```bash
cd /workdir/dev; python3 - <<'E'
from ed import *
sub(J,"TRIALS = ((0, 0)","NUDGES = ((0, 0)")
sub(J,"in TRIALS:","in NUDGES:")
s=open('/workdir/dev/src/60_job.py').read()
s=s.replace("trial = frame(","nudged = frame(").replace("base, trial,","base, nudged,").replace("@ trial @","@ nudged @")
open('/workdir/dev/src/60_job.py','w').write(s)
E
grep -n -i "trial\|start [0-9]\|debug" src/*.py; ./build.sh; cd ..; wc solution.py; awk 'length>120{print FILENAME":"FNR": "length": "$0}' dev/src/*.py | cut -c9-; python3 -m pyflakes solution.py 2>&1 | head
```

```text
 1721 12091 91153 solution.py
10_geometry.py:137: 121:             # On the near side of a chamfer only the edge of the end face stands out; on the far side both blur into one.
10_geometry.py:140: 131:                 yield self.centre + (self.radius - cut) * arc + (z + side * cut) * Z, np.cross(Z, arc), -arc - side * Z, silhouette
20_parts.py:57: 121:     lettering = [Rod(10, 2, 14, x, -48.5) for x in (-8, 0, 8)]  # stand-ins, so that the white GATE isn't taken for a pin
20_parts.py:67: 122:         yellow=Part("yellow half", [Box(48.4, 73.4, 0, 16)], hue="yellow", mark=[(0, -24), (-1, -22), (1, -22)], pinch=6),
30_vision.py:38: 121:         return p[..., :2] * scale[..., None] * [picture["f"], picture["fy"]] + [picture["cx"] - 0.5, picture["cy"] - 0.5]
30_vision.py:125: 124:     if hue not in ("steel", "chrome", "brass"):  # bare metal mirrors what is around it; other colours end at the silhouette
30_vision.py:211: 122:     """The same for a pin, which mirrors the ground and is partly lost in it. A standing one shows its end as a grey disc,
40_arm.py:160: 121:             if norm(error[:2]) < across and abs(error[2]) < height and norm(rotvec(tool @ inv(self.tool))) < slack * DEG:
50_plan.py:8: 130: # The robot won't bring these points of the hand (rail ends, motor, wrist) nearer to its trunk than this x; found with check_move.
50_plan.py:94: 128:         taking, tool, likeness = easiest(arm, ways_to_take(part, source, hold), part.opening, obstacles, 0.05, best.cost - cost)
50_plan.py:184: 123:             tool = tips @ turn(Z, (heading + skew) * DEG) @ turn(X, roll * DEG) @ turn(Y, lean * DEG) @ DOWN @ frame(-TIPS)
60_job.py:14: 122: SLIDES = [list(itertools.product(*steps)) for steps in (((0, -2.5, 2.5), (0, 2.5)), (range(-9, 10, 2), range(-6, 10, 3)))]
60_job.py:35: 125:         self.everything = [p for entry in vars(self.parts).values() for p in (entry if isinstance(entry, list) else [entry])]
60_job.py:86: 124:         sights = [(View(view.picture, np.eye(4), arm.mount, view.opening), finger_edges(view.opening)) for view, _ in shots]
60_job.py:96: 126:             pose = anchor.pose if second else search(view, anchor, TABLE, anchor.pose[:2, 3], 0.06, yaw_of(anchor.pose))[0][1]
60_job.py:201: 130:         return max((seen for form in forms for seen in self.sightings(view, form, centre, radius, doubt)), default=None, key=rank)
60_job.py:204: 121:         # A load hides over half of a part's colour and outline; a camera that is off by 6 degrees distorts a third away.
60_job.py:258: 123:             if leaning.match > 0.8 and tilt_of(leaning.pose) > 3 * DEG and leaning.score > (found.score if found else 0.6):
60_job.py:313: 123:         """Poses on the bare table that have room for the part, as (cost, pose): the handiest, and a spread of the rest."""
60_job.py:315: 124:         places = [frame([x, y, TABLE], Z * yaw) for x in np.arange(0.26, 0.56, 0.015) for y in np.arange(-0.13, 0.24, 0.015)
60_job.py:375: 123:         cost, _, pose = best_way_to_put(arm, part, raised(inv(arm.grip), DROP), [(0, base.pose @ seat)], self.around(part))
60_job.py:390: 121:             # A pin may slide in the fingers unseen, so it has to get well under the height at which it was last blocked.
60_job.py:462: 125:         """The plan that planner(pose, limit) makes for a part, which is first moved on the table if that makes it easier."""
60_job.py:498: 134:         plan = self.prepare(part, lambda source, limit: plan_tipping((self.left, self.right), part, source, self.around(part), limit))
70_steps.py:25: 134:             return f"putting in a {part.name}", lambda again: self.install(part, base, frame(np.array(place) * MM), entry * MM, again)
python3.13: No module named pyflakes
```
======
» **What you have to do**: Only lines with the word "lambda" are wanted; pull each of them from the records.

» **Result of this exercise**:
60_job.py:498: 134:         plan = self.prepare(part, lambda source, limit: plan_tipping((self.left, self.right), part, source, self.around(part), limit))
70_steps.py:25: 134:             return f"putting in a {part.name}", lambda again: self.install(part, base, frame(np.array(place) * MM), entry * MM, again)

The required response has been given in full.